The logic of the argument would seem inescapable, but it isn't. Former U.S. Secretary of State Condoleezza Rice, in her recent memoir, recounts a story of classic Palestinian rejectionism. In 2008, then-Israeli Prime Minister Ehud Olmert offered to hand virtually 100 percent of the West Bank over to the Palestinians, divide Jerusalem, appoint an international body to supervise the Holy Sites, and even allow some Palestinians into Israel. Palestinian National Authority President Mahmoud Abbas refused the offer because it didn't include a universal Palestinian "right of return." And what lesson does Rice take from this incident? Amazingly, but perfectly in line with the conventional wisdom, she concludes that an "Israeli-Palestinian deal is doable, but they can't keep missing opportunities." The possibility does not seem to have crossed her mind that the Palestinians will continue to "miss opportunities" so long as those opportunities require acknowledging Israel as a Jewish state.
Has the possibility crossed President Obama's mind?
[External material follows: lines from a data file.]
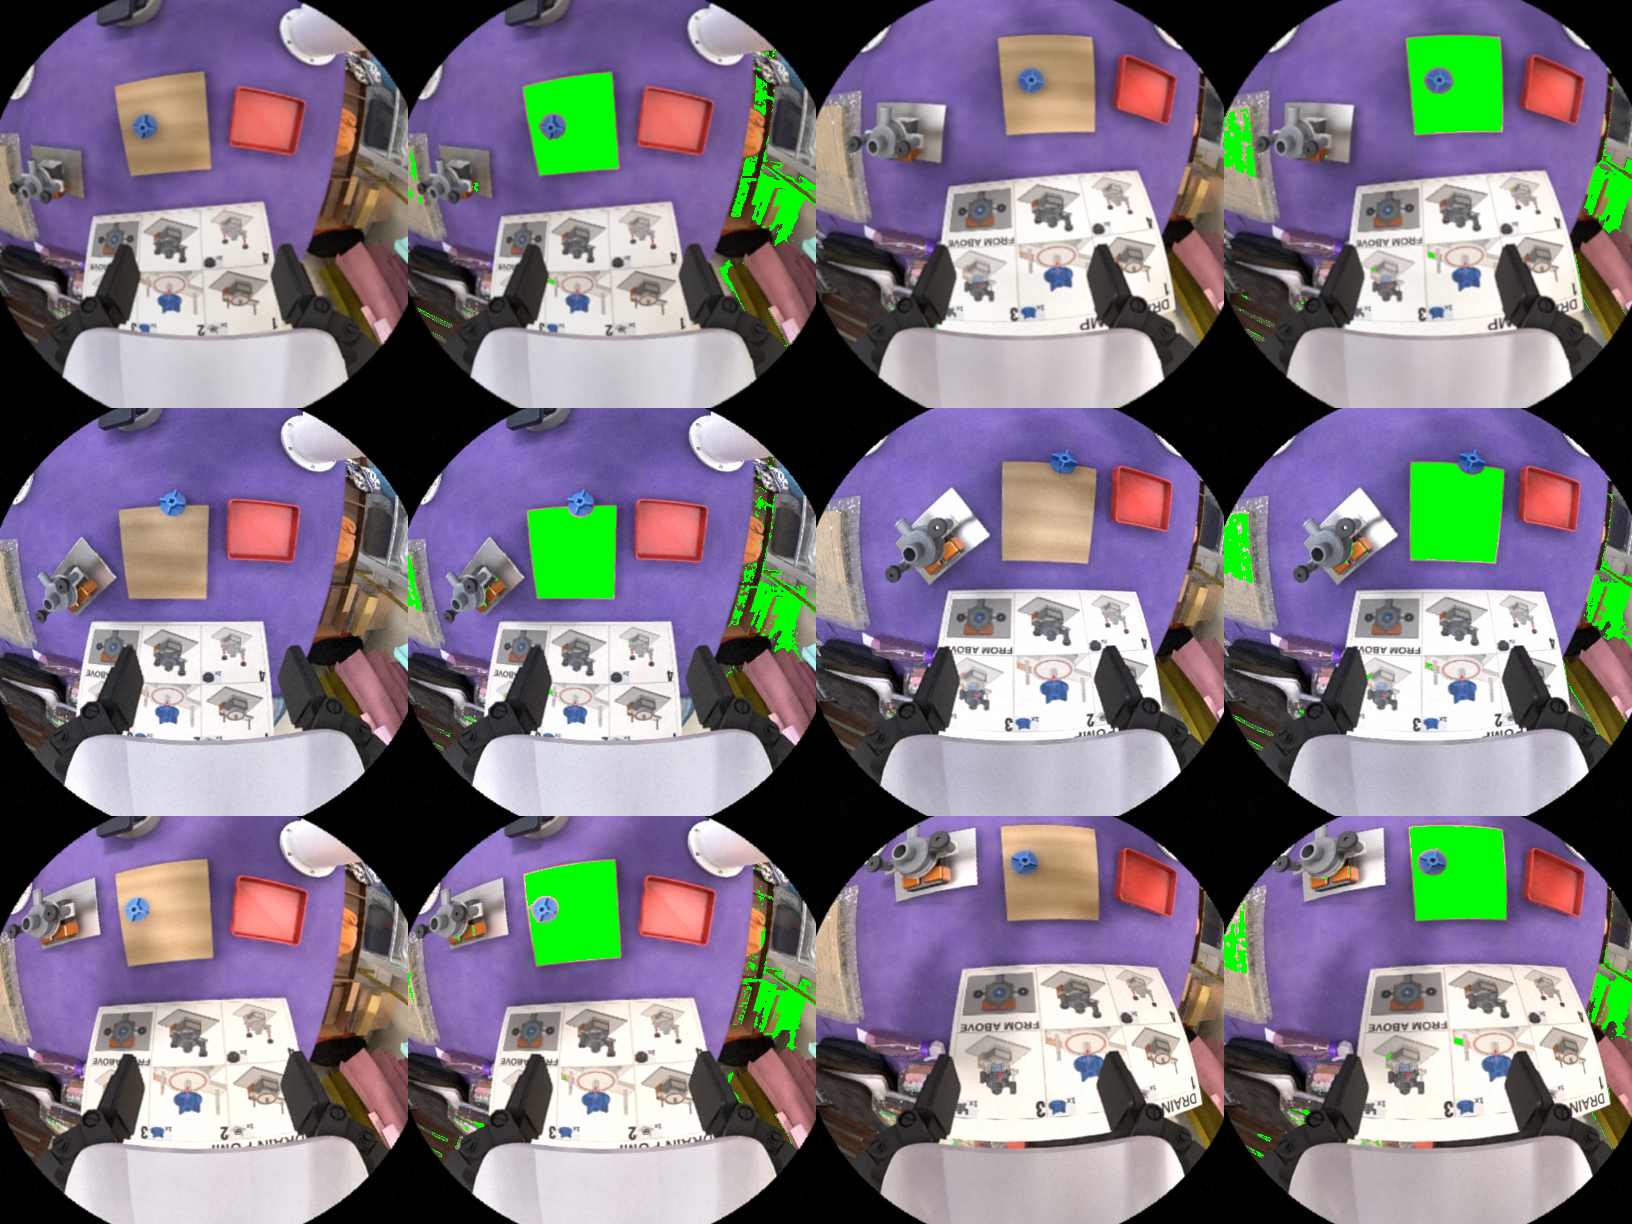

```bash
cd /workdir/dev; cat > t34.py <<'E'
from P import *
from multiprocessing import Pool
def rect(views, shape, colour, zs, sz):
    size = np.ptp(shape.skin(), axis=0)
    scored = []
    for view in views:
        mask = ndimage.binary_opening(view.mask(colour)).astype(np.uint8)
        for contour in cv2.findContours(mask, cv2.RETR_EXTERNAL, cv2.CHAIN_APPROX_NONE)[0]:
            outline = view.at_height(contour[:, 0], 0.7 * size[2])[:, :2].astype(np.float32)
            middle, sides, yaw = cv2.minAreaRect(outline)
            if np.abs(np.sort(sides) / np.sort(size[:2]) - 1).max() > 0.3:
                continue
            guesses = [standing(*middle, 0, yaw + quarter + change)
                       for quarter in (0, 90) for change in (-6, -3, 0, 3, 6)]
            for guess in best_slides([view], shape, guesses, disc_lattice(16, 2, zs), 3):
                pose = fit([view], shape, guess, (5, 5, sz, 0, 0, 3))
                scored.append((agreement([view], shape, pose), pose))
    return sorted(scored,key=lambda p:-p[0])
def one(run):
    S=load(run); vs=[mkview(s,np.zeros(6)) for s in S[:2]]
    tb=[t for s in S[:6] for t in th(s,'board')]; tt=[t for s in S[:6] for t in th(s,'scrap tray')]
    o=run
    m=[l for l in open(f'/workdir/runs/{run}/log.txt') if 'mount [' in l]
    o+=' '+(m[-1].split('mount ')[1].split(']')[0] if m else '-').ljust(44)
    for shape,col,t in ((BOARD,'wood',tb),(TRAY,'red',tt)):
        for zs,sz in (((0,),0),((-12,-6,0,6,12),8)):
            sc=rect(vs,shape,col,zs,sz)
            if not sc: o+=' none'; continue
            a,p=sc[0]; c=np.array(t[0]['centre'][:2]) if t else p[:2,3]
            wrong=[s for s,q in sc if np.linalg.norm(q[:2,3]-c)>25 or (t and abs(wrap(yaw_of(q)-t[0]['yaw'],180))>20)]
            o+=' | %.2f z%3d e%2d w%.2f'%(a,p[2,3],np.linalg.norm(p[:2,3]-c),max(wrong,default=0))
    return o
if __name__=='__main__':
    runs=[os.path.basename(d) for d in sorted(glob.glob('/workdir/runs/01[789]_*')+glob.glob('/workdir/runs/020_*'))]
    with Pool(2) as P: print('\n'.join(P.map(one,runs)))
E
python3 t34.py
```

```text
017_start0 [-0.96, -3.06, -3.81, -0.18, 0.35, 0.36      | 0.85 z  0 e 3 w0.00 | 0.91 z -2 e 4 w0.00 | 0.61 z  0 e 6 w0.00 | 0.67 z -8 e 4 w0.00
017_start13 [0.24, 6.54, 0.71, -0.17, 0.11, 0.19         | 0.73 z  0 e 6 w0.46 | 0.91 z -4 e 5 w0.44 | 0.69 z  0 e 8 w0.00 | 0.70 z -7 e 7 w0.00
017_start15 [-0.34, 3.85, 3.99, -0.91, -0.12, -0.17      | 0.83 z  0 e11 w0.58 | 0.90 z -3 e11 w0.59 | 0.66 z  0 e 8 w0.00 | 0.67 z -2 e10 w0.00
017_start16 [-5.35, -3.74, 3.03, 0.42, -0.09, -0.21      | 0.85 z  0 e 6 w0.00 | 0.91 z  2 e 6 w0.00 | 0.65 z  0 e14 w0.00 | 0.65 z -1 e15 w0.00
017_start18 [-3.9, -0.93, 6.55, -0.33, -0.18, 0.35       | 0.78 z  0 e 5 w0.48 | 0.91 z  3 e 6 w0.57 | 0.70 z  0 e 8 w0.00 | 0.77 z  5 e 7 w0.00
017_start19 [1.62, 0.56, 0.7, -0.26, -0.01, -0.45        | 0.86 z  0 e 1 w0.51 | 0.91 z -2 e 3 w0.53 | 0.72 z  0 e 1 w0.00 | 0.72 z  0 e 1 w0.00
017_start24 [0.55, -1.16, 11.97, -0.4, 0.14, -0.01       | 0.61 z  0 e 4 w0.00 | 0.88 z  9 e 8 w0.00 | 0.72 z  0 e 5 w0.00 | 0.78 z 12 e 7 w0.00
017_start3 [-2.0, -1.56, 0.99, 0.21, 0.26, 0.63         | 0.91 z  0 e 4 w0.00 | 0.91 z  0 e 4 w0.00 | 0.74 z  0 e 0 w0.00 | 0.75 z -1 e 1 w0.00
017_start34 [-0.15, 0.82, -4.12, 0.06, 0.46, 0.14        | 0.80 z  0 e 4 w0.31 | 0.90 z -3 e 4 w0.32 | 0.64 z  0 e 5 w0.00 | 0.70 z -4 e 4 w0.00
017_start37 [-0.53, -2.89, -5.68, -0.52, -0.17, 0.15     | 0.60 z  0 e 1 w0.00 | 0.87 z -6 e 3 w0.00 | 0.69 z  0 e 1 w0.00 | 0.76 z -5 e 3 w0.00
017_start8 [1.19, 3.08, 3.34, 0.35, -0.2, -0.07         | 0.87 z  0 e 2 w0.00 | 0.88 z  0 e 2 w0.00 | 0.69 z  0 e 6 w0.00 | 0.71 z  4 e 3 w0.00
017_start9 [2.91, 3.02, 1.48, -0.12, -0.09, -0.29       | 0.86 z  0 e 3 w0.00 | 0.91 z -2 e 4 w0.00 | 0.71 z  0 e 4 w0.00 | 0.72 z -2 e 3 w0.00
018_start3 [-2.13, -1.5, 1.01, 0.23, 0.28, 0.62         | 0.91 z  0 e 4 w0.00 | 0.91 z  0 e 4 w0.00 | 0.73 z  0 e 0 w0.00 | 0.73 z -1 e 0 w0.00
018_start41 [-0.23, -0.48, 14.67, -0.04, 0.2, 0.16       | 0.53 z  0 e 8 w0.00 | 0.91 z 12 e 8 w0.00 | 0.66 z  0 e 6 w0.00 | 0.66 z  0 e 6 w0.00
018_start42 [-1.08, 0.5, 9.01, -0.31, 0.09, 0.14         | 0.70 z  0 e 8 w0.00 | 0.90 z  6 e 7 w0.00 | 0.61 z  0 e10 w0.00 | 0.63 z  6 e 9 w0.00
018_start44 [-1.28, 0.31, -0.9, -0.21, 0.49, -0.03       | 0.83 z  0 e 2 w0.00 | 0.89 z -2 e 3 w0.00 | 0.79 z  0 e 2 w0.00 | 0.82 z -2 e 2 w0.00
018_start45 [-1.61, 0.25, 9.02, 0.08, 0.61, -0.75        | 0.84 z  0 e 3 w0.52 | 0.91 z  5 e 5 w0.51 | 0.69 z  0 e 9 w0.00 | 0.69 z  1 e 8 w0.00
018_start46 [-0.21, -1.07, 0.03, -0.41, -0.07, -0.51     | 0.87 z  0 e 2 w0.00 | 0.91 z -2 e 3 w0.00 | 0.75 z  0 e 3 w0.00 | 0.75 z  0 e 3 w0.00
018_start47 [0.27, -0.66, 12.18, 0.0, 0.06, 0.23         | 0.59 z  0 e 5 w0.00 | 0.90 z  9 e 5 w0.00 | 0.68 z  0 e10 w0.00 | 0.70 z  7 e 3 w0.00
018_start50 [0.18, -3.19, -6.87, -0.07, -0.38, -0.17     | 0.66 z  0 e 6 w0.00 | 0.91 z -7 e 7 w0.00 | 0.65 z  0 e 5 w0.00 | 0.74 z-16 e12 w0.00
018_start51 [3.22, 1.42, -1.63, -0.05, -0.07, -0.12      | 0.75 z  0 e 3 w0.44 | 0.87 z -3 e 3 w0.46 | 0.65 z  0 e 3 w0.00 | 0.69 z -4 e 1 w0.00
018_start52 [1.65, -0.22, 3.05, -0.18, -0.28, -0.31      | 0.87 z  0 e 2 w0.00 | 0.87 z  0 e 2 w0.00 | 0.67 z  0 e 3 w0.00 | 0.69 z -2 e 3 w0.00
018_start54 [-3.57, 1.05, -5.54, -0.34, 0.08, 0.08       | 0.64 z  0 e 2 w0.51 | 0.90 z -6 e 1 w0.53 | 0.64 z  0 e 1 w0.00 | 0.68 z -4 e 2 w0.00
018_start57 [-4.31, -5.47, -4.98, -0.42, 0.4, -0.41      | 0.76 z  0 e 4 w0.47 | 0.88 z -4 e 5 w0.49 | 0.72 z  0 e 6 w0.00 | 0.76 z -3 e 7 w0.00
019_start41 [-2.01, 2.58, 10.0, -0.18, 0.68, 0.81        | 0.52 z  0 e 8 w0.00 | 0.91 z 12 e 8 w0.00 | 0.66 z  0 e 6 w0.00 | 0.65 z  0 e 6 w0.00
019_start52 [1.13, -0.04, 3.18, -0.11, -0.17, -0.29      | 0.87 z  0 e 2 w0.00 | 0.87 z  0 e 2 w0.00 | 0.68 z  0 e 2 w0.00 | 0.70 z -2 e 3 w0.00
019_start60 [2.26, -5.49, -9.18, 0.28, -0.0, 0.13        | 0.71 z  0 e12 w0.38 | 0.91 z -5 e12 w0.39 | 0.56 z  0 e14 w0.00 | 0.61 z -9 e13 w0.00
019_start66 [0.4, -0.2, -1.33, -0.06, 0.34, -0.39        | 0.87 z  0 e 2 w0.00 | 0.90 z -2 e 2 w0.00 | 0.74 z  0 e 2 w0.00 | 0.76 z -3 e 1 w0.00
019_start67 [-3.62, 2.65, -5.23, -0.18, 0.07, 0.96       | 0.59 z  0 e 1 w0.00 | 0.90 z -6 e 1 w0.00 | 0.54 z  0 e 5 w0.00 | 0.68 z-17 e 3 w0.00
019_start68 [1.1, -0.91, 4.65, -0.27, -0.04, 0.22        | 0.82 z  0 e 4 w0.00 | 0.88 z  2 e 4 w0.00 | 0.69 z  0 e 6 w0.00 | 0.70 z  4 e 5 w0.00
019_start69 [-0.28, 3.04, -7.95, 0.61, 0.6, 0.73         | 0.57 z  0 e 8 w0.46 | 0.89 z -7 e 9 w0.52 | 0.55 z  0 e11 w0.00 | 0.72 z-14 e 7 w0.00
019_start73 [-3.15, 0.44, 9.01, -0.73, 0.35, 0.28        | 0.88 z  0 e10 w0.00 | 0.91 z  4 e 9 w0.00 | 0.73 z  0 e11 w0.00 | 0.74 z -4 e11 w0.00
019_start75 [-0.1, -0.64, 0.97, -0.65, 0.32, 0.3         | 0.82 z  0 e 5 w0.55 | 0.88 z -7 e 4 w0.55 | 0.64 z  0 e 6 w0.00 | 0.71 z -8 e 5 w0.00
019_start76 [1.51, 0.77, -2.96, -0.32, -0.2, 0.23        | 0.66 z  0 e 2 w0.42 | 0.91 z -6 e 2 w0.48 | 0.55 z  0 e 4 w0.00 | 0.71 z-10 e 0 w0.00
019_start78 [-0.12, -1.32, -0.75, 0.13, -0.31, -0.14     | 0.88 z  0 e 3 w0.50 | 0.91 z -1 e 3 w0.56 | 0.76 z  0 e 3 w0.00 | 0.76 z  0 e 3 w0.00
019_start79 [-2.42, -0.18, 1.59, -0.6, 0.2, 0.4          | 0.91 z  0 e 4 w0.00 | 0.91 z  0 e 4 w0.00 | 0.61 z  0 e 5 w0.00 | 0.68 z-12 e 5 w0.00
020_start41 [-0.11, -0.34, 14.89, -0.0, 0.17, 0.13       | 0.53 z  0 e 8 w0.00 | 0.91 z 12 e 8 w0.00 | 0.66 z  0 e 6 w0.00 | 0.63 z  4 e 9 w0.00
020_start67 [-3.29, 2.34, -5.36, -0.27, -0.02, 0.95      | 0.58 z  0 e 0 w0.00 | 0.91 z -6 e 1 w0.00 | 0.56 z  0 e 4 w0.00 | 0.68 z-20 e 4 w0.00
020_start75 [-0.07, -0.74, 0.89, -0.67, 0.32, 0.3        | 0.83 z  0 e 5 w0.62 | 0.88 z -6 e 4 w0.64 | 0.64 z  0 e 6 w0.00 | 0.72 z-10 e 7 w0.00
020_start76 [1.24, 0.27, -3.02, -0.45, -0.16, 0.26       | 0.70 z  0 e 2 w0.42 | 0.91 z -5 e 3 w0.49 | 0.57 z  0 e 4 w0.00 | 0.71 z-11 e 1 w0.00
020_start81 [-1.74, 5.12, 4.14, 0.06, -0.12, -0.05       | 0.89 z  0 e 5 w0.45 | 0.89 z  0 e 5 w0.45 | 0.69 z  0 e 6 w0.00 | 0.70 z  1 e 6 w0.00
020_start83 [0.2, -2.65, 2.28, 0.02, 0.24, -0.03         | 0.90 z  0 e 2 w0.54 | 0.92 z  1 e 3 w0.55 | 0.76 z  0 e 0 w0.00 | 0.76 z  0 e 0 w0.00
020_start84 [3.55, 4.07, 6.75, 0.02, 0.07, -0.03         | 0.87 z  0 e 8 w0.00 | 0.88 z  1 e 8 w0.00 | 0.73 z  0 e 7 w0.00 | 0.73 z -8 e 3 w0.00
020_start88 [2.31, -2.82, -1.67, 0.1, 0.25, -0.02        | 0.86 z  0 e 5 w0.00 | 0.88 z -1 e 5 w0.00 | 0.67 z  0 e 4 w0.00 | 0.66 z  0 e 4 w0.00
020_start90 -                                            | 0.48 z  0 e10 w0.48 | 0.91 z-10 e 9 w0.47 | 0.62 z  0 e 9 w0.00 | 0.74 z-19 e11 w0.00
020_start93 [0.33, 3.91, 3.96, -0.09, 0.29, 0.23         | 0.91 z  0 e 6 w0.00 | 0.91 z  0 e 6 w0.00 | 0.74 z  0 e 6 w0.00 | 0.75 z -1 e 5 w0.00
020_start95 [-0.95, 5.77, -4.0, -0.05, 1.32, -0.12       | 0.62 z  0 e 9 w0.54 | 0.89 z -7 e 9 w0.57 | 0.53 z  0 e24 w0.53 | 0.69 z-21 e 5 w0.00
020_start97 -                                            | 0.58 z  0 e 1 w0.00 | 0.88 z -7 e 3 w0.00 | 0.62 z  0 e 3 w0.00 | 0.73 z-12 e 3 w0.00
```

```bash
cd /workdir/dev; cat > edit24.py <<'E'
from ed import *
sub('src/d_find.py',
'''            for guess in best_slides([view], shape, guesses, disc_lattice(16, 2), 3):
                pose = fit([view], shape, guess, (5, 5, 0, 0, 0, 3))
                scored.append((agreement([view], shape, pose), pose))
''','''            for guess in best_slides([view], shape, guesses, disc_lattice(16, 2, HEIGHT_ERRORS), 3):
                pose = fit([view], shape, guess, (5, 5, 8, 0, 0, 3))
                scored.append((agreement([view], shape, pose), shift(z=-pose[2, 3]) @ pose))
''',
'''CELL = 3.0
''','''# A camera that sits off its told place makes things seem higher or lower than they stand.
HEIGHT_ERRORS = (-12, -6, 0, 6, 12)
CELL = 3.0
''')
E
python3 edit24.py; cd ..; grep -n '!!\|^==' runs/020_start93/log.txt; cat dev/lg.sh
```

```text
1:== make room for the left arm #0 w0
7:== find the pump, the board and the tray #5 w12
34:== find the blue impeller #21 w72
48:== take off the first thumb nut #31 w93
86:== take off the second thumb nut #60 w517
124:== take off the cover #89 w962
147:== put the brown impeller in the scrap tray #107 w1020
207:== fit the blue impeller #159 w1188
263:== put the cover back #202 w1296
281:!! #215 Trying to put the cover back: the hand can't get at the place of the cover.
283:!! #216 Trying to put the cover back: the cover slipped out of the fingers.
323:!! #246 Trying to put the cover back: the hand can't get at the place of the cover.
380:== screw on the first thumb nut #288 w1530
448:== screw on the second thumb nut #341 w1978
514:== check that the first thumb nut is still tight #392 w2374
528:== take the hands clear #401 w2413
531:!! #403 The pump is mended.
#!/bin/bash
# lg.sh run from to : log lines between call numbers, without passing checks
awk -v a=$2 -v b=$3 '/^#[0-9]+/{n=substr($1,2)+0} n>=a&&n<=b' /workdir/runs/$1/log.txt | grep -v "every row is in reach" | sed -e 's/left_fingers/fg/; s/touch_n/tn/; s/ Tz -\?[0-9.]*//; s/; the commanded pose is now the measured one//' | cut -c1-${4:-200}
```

In his recent September speech at the UN, he termed the Jews' ancient connection to the land of Israel a "fact" and called on Arab governments to acknowledge this fact. This constituted a significant departure from Obama's 2008 speech in Cairo in which he referred to the founding of the state of Israel as a response to the Holocaust, and it's reasonable to assume that Israeli diplomacy played a substantial role in the change. But declaratory rhetoric aside, Obama has done little to show he is willing to make the Arabs confront "difficult truths" in the same way he has been willing to make the Israelis confront settlement-building in the West Bank.
Lipner and Kuperwasser's goal is the goal of Netanyahu's government: to get the international community in general, and the United States in particular, to "pressure the Palestinians" into recognizing that Israel is the nation-state of the Jewish people. But the Obama administration's behavior is proof, if proof were needed, that the conventional wisdom dies hard. One wonders what measures the Netanyahu government will take, aside from diplomatic persuasion and the writing of learned articles, in order to achieve its goal.